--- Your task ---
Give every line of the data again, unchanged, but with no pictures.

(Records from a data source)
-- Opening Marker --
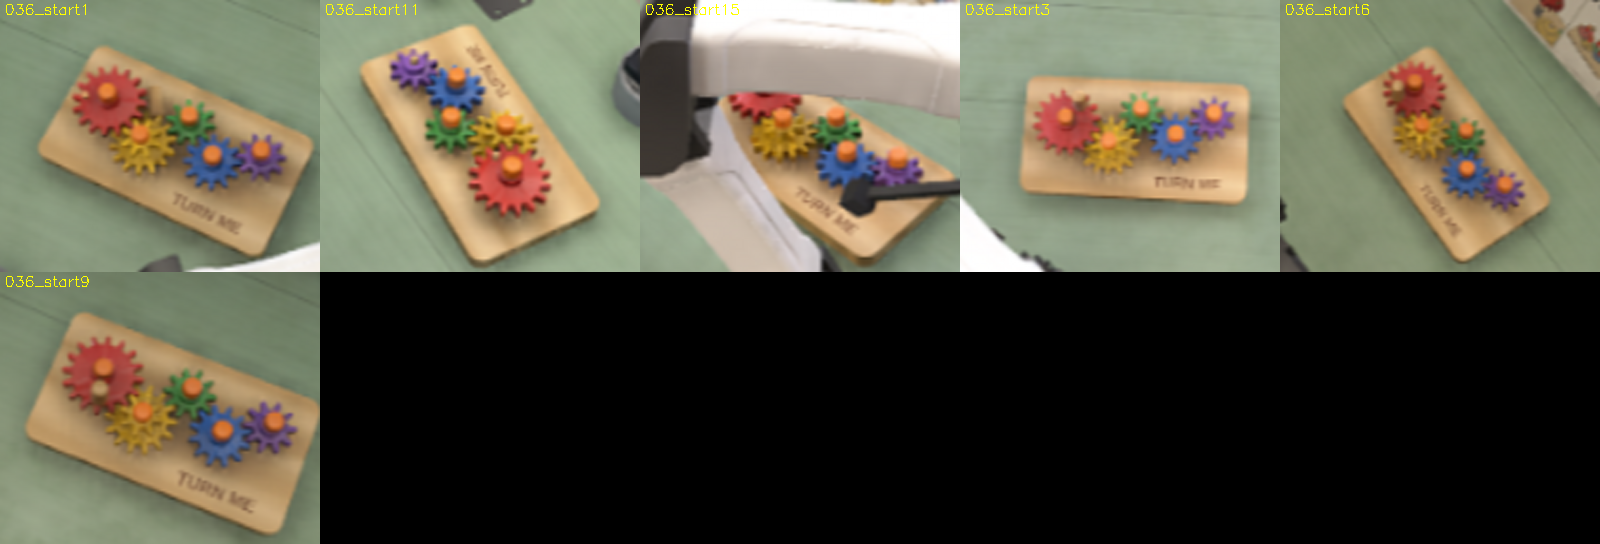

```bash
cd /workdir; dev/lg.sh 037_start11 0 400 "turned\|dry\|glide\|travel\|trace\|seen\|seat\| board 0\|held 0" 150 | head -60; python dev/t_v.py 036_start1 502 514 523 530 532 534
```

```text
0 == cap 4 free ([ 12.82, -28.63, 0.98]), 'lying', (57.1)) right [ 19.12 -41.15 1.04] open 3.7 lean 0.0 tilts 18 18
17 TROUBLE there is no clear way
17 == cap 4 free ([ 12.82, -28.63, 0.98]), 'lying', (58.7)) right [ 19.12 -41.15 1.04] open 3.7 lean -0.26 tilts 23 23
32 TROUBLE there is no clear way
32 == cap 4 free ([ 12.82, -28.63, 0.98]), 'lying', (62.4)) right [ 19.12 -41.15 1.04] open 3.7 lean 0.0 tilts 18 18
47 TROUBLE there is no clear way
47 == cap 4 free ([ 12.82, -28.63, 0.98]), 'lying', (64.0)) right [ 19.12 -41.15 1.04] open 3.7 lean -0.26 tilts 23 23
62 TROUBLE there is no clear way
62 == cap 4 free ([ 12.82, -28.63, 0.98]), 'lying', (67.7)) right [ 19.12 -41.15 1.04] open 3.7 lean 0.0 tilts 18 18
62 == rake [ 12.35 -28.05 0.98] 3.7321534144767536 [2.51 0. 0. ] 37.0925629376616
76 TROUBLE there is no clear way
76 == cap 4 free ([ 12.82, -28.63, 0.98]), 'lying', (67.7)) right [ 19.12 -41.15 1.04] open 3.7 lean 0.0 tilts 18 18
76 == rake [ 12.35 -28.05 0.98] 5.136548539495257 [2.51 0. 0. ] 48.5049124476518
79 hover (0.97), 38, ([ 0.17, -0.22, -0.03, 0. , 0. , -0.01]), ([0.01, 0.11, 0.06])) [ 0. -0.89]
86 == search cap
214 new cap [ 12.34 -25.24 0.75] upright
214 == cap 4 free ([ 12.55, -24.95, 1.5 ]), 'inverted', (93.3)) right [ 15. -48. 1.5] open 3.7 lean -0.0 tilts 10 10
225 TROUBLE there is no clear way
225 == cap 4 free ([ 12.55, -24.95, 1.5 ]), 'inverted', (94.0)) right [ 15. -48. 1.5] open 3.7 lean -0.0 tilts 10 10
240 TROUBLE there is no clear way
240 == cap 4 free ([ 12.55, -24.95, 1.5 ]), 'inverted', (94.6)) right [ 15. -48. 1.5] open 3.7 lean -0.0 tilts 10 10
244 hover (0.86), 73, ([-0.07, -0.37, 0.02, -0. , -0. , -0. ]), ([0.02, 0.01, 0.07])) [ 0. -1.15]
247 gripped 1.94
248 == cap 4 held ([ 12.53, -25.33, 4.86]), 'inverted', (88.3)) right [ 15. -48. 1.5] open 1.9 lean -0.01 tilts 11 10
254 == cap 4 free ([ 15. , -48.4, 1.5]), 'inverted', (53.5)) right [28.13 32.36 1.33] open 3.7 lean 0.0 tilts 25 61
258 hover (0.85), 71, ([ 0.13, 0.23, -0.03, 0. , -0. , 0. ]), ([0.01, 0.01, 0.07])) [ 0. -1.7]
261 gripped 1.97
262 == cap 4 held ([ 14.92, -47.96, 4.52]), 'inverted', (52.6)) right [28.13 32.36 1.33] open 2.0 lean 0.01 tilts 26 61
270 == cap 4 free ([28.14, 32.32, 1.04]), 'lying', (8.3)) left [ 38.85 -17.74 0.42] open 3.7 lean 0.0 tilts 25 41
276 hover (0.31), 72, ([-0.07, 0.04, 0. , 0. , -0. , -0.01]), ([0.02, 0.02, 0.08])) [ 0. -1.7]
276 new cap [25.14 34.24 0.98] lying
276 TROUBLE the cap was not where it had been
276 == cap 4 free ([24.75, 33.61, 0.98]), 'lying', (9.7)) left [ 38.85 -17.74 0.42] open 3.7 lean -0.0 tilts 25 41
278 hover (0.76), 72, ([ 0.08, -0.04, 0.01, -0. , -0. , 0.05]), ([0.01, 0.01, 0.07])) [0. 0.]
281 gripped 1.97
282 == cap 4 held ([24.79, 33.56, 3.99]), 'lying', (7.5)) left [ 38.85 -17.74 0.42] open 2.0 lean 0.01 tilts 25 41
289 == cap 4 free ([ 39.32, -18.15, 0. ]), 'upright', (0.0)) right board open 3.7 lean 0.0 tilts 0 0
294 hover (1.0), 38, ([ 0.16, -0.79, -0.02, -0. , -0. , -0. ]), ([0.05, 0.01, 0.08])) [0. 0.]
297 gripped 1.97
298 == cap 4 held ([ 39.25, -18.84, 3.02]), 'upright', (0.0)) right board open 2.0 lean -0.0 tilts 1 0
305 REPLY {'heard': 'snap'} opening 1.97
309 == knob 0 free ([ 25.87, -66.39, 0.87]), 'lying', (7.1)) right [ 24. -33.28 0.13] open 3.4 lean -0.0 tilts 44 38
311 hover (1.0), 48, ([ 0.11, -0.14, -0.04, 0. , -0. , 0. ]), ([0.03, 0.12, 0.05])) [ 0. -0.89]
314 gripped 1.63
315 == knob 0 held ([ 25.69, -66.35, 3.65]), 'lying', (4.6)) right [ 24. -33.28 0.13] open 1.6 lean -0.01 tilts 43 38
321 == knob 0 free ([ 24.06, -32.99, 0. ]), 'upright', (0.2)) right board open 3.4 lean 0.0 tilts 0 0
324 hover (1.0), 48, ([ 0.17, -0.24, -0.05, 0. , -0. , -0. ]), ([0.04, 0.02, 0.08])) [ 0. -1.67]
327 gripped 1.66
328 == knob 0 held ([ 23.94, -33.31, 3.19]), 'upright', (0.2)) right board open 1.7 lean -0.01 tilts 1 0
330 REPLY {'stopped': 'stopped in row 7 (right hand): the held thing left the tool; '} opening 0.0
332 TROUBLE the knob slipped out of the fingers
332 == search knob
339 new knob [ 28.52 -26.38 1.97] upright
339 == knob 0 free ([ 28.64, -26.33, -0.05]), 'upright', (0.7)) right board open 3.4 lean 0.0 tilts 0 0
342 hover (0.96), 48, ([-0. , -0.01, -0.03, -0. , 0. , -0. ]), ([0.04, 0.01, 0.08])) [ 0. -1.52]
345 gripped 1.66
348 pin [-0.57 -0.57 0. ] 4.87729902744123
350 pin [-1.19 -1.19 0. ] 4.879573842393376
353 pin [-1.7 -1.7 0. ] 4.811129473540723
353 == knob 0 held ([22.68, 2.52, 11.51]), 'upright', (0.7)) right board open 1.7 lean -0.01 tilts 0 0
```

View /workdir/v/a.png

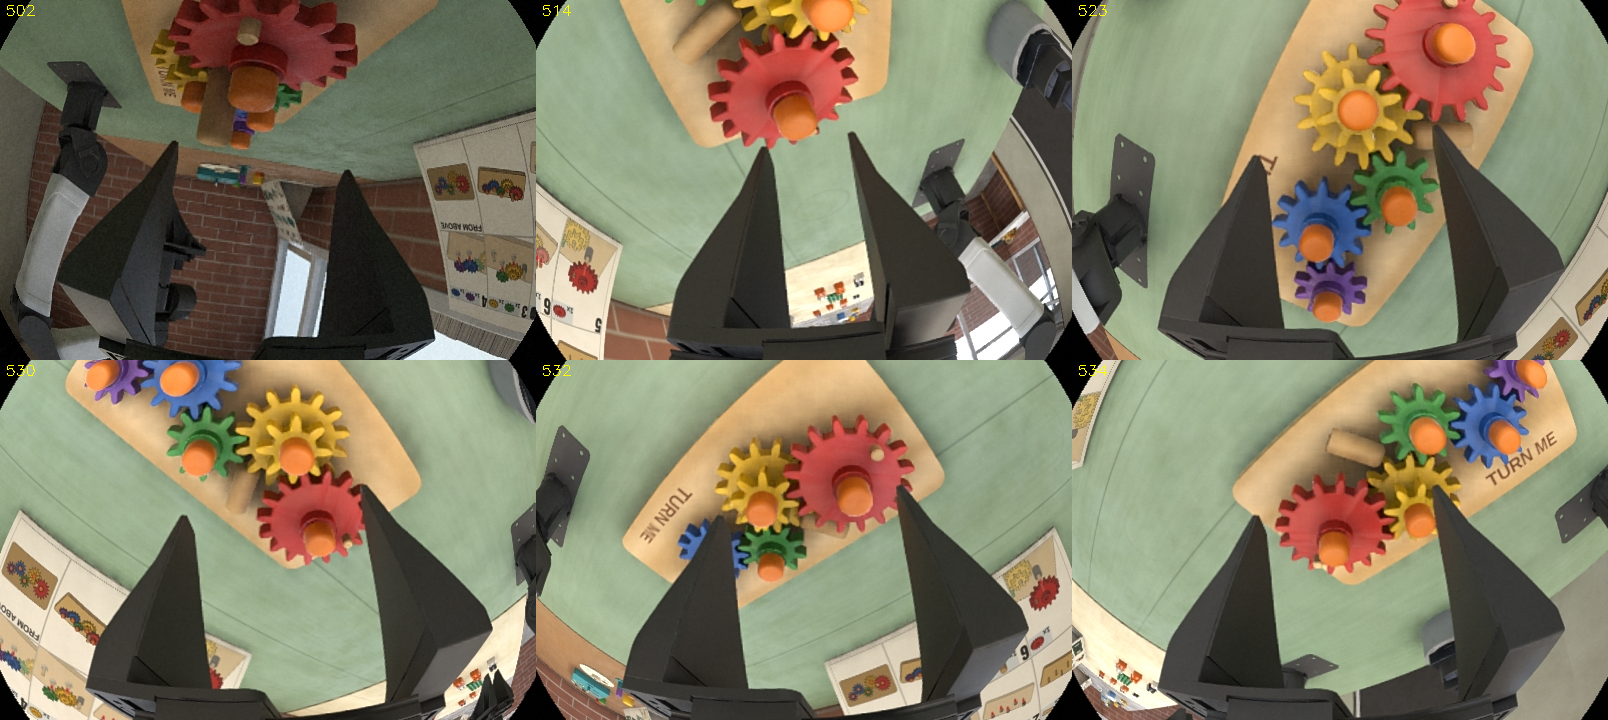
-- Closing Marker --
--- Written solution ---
```bash
cd /workdir; dev/lg.sh 037_start11 0 400 "turned\|dry\|glide\|travel\|trace\|seen\|seat\| board 0\|held 0" 150 | head -60; python dev/t_v.py 036_start1 502 514 523 530 532 534
```

```text
0 == cap 4 free ([ 12.82, -28.63, 0.98]), 'lying', (57.1)) right [ 19.12 -41.15 1.04] open 3.7 lean 0.0 tilts 18 18
17 TROUBLE there is no clear way
17 == cap 4 free ([ 12.82, -28.63, 0.98]), 'lying', (58.7)) right [ 19.12 -41.15 1.04] open 3.7 lean -0.26 tilts 23 23
32 TROUBLE there is no clear way
32 == cap 4 free ([ 12.82, -28.63, 0.98]), 'lying', (62.4)) right [ 19.12 -41.15 1.04] open 3.7 lean 0.0 tilts 18 18
47 TROUBLE there is no clear way
47 == cap 4 free ([ 12.82, -28.63, 0.98]), 'lying', (64.0)) right [ 19.12 -41.15 1.04] open 3.7 lean -0.26 tilts 23 23
62 TROUBLE there is no clear way
62 == cap 4 free ([ 12.82, -28.63, 0.98]), 'lying', (67.7)) right [ 19.12 -41.15 1.04] open 3.7 lean 0.0 tilts 18 18
62 == rake [ 12.35 -28.05 0.98] 3.7321534144767536 [2.51 0. 0. ] 37.0925629376616
76 TROUBLE there is no clear way
76 == cap 4 free ([ 12.82, -28.63, 0.98]), 'lying', (67.7)) right [ 19.12 -41.15 1.04] open 3.7 lean 0.0 tilts 18 18
76 == rake [ 12.35 -28.05 0.98] 5.136548539495257 [2.51 0. 0. ] 48.5049124476518
79 hover (0.97), 38, ([ 0.17, -0.22, -0.03, 0. , 0. , -0.01]), ([0.01, 0.11, 0.06])) [ 0. -0.89]
86 == search cap
214 new cap [ 12.34 -25.24 0.75] upright
214 == cap 4 free ([ 12.55, -24.95, 1.5 ]), 'inverted', (93.3)) right [ 15. -48. 1.5] open 3.7 lean -0.0 tilts 10 10
225 TROUBLE there is no clear way
225 == cap 4 free ([ 12.55, -24.95, 1.5 ]), 'inverted', (94.0)) right [ 15. -48. 1.5] open 3.7 lean -0.0 tilts 10 10
240 TROUBLE there is no clear way
240 == cap 4 free ([ 12.55, -24.95, 1.5 ]), 'inverted', (94.6)) right [ 15. -48. 1.5] open 3.7 lean -0.0 tilts 10 10
244 hover (0.86), 73, ([-0.07, -0.37, 0.02, -0. , -0. , -0. ]), ([0.02, 0.01, 0.07])) [ 0. -1.15]
247 gripped 1.94
248 == cap 4 held ([ 12.53, -25.33, 4.86]), 'inverted', (88.3)) right [ 15. -48. 1.5] open 1.9 lean -0.01 tilts 11 10
254 == cap 4 free ([ 15. , -48.4, 1.5]), 'inverted', (53.5)) right [28.13 32.36 1.33] open 3.7 lean 0.0 tilts 25 61
258 hover (0.85), 71, ([ 0.13, 0.23, -0.03, 0. , -0. , 0. ]), ([0.01, 0.01, 0.07])) [ 0. -1.7]
261 gripped 1.97
262 == cap 4 held ([ 14.92, -47.96, 4.52]), 'inverted', (52.6)) right [28.13 32.36 1.33] open 2.0 lean 0.01 tilts 26 61
270 == cap 4 free ([28.14, 32.32, 1.04]), 'lying', (8.3)) left [ 38.85 -17.74 0.42] open 3.7 lean 0.0 tilts 25 41
276 hover (0.31), 72, ([-0.07, 0.04, 0. , 0. , -0. , -0.01]), ([0.02, 0.02, 0.08])) [ 0. -1.7]
276 new cap [25.14 34.24 0.98] lying
276 TROUBLE the cap was not where it had been
276 == cap 4 free ([24.75, 33.61, 0.98]), 'lying', (9.7)) left [ 38.85 -17.74 0.42] open 3.7 lean -0.0 tilts 25 41
278 hover (0.76), 72, ([ 0.08, -0.04, 0.01, -0. , -0. , 0.05]), ([0.01, 0.01, 0.07])) [0. 0.]
281 gripped 1.97
282 == cap 4 held ([24.79, 33.56, 3.99]), 'lying', (7.5)) left [ 38.85 -17.74 0.42] open 2.0 lean 0.01 tilts 25 41
289 == cap 4 free ([ 39.32, -18.15, 0. ]), 'upright', (0.0)) right board open 3.7 lean 0.0 tilts 0 0
294 hover (1.0), 38, ([ 0.16, -0.79, -0.02, -0. , -0. , -0. ]), ([0.05, 0.01, 0.08])) [0. 0.]
297 gripped 1.97
298 == cap 4 held ([ 39.25, -18.84, 3.02]), 'upright', (0.0)) right board open 2.0 lean -0.0 tilts 1 0
305 REPLY {'heard': 'snap'} opening 1.97
309 == knob 0 free ([ 25.87, -66.39, 0.87]), 'lying', (7.1)) right [ 24. -33.28 0.13] open 3.4 lean -0.0 tilts 44 38
311 hover (1.0), 48, ([ 0.11, -0.14, -0.04, 0. , -0. , 0. ]), ([0.03, 0.12, 0.05])) [ 0. -0.89]
314 gripped 1.63
315 == knob 0 held ([ 25.69, -66.35, 3.65]), 'lying', (4.6)) right [ 24. -33.28 0.13] open 1.6 lean -0.01 tilts 43 38
321 == knob 0 free ([ 24.06, -32.99, 0. ]), 'upright', (0.2)) right board open 3.4 lean 0.0 tilts 0 0
324 hover (1.0), 48, ([ 0.17, -0.24, -0.05, 0. , -0. , -0. ]), ([0.04, 0.02, 0.08])) [ 0. -1.67]
327 gripped 1.66
328 == knob 0 held ([ 23.94, -33.31, 3.19]), 'upright', (0.2)) right board open 1.7 lean -0.01 tilts 1 0
330 REPLY {'stopped': 'stopped in row 7 (right hand): the held thing left the tool; '} opening 0.0
332 TROUBLE the knob slipped out of the fingers
332 == search knob
339 new knob [ 28.52 -26.38 1.97] upright
339 == knob 0 free ([ 28.64, -26.33, -0.05]), 'upright', (0.7)) right board open 3.4 lean 0.0 tilts 0 0
342 hover (0.96), 48, ([-0. , -0.01, -0.03, -0. , 0. , -0. ]), ([0.04, 0.01, 0.08])) [ 0. -1.52]
345 gripped 1.66
348 pin [-0.57 -0.57 0. ] 4.87729902744123
350 pin [-1.19 -1.19 0. ] 4.879573842393376
353 pin [-1.7 -1.7 0. ] 4.811129473540723
353 == knob 0 held ([22.68, 2.52, 11.51]), 'upright', (0.7)) right board open 1.7 lean -0.01 tilts 0 0
```

View /workdir/v/a.png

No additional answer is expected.